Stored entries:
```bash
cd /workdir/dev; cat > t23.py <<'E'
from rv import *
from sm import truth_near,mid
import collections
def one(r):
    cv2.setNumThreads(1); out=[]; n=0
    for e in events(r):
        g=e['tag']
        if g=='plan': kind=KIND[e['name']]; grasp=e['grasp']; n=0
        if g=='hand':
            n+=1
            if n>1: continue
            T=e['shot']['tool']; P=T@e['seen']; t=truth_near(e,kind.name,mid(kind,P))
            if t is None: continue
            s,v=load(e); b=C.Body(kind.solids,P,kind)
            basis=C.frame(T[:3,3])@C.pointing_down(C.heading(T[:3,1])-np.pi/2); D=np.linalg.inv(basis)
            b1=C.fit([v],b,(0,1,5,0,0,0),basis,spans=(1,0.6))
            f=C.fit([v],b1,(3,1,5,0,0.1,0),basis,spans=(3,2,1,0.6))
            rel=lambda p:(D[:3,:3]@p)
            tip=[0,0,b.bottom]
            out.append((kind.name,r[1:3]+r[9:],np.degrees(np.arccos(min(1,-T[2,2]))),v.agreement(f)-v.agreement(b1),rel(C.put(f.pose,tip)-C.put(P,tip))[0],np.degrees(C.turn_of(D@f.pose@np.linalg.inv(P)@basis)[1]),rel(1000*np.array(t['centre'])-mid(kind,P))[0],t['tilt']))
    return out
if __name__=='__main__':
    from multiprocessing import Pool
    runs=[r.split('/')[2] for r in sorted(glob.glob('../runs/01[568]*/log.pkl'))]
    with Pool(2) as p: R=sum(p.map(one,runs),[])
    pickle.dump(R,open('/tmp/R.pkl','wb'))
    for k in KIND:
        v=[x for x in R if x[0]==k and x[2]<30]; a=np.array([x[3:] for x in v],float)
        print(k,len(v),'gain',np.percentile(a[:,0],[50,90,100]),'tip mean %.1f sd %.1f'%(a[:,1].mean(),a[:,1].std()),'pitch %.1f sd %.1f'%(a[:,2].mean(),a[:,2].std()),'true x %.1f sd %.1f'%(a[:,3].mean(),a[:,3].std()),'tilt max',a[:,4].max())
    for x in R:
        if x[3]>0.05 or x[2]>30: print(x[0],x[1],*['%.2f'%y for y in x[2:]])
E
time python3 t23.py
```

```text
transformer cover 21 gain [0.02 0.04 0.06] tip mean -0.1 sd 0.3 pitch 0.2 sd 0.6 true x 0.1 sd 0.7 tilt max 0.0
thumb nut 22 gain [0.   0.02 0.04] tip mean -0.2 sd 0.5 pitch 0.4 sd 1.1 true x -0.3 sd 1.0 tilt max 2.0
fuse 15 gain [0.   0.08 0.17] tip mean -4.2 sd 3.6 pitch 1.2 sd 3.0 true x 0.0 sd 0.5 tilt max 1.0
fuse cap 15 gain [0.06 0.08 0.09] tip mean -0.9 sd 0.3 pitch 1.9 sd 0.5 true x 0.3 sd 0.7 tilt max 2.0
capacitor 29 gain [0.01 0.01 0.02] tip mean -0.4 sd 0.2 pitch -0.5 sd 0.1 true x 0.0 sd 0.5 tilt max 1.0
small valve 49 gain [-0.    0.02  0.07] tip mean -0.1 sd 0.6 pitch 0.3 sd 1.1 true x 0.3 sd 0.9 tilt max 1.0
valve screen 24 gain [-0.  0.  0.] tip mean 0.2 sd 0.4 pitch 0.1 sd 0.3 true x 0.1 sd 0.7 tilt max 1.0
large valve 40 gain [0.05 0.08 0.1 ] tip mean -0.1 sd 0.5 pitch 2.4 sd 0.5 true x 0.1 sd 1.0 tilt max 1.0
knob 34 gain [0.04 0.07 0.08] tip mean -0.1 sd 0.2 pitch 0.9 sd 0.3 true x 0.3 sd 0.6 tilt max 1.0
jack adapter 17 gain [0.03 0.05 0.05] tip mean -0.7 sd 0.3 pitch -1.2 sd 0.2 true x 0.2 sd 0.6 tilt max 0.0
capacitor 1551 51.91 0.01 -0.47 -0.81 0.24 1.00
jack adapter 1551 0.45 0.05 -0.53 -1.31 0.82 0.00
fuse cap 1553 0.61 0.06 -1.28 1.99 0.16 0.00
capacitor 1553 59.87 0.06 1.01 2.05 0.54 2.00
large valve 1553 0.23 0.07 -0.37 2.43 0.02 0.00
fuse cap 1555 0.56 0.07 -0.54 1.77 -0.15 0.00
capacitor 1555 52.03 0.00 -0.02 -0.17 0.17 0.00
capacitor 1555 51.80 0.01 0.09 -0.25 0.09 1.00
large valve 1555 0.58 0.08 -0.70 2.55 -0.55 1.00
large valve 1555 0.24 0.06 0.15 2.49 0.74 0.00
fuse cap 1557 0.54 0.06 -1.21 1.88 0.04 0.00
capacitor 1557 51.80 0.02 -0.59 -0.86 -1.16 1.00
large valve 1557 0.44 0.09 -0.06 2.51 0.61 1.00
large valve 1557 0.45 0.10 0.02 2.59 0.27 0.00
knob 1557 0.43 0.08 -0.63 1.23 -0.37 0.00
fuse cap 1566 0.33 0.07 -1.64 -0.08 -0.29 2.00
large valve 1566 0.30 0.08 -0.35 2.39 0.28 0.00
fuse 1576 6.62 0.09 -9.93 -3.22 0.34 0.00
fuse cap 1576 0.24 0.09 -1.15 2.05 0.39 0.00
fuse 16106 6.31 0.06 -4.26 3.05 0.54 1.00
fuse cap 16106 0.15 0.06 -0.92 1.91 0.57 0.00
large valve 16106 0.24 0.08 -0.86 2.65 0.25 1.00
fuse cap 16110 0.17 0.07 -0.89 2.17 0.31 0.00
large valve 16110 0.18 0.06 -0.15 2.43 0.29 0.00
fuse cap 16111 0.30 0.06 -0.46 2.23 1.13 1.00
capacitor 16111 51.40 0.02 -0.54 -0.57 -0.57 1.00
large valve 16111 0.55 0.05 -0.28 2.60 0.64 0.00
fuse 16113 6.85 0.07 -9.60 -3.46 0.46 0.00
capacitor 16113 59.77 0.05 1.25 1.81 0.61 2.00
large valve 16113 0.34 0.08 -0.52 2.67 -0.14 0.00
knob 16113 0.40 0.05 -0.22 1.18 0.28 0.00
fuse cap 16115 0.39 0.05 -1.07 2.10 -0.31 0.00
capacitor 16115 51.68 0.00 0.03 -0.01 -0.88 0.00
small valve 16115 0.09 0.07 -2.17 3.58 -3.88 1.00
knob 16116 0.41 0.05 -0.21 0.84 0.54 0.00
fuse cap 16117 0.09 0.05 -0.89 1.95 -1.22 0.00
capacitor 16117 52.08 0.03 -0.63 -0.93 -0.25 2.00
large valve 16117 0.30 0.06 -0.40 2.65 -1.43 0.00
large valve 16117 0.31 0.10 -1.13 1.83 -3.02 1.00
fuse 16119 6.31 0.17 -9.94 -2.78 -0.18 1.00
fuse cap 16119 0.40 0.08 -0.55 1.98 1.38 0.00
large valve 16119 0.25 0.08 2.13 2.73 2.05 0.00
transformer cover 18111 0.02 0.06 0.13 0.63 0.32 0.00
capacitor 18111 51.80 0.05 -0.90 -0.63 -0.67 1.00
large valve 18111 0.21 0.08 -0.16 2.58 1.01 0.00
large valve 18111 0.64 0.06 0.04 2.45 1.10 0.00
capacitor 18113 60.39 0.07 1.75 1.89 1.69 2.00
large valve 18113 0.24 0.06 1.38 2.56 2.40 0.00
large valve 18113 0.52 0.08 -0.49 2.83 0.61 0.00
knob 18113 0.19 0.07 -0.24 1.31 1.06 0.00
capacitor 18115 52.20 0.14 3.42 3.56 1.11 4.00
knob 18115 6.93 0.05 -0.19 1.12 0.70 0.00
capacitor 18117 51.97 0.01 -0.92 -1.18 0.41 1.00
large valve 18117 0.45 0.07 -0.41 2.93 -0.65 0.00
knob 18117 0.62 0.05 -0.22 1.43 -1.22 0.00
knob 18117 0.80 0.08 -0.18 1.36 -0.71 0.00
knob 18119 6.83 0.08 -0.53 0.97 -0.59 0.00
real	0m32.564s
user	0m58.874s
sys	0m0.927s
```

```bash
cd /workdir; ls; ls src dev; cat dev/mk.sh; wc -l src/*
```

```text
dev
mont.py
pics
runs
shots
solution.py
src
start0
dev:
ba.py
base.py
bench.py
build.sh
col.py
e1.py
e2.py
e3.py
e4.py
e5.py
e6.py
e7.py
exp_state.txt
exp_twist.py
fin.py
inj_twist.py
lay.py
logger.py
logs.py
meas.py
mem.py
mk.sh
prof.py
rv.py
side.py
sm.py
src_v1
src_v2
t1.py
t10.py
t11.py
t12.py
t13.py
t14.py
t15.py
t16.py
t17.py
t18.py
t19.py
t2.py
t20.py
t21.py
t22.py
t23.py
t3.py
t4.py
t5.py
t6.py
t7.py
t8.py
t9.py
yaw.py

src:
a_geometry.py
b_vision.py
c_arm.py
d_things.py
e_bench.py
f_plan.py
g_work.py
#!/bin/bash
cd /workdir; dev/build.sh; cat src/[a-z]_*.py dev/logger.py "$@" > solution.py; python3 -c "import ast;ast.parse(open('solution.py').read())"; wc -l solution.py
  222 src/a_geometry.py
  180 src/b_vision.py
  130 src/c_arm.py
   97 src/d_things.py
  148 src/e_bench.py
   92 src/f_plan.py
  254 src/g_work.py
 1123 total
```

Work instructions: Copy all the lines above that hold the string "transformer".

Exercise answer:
transformer cover 21 gain [0.02 0.04 0.06] tip mean -0.1 sd 0.3 pitch 0.2 sd 0.6 true x 0.1 sd 0.7 tilt max 0.0
transformer cover 18111 0.02 0.06 0.13 0.63 0.32 0.00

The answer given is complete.